On KMSP, Senator Amy Klobuchar says the bill is a necessary move to clean up America’s food supply. She says the bill is even good for businesses. Corporations like Hormel and Schwans are already behind it.
SEN. AMY KLOBUCHAR (D-Minn.): “And you look at some of the bad actors like that peanut butter plant out in Georgia, what happened here was that there were no inspections, no requirements for them to keep their documents together, and so we’ve really upgraded our food safety system.”
The bill received unusually bipartisan support. And an economics professor tells Fox Business there's more to the story than tainted peanut butter.
WALTER WILLIAMS: “I think in a large measure, this bill is being pushed by large food processors to get a competitive advantage over their smaller competitors.”
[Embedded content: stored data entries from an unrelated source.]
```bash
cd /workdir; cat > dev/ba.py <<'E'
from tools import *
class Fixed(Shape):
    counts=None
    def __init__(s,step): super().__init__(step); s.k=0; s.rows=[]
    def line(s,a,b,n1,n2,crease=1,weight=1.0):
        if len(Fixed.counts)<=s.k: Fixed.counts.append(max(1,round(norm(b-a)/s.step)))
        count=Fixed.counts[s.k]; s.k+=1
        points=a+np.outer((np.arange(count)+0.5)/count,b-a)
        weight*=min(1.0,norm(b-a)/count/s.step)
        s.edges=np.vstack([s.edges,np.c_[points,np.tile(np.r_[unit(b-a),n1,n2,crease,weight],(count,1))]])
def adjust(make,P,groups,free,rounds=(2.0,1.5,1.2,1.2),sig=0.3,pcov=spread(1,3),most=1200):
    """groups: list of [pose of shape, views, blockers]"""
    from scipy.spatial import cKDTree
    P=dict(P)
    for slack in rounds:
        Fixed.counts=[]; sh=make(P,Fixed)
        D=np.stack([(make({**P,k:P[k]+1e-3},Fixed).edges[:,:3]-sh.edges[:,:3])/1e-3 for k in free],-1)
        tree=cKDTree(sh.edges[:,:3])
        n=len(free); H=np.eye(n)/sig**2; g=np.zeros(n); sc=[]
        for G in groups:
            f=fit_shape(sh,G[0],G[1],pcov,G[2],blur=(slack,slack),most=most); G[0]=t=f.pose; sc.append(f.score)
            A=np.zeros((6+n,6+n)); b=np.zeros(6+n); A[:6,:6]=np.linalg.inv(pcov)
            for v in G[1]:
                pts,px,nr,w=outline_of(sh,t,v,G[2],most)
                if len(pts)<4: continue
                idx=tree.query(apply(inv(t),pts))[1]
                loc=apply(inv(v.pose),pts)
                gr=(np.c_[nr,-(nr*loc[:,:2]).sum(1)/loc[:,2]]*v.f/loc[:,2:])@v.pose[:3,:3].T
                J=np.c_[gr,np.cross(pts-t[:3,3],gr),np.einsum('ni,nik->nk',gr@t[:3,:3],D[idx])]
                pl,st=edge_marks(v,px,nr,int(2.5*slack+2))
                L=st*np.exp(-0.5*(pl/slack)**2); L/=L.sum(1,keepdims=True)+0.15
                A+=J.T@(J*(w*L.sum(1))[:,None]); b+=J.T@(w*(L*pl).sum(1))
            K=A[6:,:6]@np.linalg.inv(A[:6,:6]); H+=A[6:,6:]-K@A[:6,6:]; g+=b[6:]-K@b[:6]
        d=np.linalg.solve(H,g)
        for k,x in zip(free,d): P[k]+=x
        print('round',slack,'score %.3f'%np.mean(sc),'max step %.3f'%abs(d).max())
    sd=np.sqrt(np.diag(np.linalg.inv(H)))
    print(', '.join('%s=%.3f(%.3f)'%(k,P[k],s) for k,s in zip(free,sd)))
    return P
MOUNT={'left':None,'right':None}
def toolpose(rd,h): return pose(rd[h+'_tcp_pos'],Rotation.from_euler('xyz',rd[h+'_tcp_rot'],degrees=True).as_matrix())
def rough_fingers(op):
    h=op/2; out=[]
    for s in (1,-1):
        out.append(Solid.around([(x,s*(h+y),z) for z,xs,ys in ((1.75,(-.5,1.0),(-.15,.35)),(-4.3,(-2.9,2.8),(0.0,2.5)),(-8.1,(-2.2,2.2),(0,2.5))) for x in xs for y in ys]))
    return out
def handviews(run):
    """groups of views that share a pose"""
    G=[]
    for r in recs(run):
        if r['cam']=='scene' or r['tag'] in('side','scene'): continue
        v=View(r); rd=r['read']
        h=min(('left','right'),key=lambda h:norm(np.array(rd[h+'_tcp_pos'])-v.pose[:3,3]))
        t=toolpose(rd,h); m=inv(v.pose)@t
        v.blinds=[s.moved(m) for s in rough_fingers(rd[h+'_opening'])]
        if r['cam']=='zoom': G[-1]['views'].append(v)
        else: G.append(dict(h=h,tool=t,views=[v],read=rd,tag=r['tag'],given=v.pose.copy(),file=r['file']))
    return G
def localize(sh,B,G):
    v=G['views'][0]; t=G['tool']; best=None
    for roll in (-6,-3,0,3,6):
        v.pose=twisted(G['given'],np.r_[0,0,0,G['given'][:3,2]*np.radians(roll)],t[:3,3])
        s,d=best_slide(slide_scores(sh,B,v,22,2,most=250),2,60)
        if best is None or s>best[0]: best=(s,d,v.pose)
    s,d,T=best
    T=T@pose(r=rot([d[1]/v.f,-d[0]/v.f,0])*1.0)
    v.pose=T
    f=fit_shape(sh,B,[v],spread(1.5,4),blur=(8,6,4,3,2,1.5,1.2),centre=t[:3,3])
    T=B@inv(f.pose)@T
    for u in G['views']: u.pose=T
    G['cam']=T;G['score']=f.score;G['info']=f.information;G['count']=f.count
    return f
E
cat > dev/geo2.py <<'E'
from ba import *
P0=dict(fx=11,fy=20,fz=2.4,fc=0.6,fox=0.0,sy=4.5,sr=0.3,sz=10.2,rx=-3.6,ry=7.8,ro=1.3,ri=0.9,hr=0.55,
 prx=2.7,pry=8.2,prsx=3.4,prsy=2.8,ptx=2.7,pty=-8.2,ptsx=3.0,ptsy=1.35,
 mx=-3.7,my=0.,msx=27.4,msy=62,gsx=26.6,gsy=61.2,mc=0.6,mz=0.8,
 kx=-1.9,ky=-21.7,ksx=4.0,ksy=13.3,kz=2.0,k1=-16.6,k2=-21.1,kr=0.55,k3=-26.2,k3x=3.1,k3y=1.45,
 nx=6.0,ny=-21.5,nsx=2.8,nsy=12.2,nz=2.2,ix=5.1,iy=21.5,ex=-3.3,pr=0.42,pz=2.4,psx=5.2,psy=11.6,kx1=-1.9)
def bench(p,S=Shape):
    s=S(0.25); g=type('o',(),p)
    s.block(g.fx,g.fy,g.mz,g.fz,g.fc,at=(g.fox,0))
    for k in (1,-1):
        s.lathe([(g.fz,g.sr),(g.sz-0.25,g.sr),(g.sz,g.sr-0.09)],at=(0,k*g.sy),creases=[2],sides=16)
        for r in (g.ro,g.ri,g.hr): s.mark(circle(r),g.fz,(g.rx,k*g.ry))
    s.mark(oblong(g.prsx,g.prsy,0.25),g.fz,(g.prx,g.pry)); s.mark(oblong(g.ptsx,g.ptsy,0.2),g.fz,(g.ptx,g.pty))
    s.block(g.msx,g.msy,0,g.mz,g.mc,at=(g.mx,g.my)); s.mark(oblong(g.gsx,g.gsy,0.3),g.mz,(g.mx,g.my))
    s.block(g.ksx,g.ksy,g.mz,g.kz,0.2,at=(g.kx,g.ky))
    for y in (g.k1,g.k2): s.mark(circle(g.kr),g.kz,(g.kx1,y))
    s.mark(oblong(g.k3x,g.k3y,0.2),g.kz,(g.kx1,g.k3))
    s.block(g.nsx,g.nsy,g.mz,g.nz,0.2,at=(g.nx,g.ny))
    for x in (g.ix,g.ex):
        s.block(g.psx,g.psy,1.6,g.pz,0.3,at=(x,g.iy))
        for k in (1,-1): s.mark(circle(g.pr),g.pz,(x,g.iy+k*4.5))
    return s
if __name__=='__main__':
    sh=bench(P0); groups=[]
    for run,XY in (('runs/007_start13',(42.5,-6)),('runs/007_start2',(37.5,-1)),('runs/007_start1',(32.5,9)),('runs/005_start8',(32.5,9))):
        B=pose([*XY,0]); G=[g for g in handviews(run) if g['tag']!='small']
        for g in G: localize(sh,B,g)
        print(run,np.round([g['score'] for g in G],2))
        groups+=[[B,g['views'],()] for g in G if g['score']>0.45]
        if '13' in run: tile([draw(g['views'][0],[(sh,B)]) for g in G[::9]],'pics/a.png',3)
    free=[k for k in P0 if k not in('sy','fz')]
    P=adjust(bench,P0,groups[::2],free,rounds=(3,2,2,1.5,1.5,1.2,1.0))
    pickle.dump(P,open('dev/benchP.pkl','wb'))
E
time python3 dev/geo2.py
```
ANDREW NAPOLITANO: “Half the Republicans in the Senate voted for this. I don’t know if they represent these districts or states with large agro-conglomerates in them.”
The House passed its own version of the food safety bill earlier this year. Food safety advocates prefer the House’s version since it gives more money for inspections, but The New York Times says both versions may cause some bureaucratic confusion.
“Neither would consolidate overlapping functions at the Department of Agriculture and nearly a dozen other federal agencies... leaving coordination among the agencies a continuing challenge.”
So what do you think? Time to clean up America’s pantry? Or will more government regulation sour business?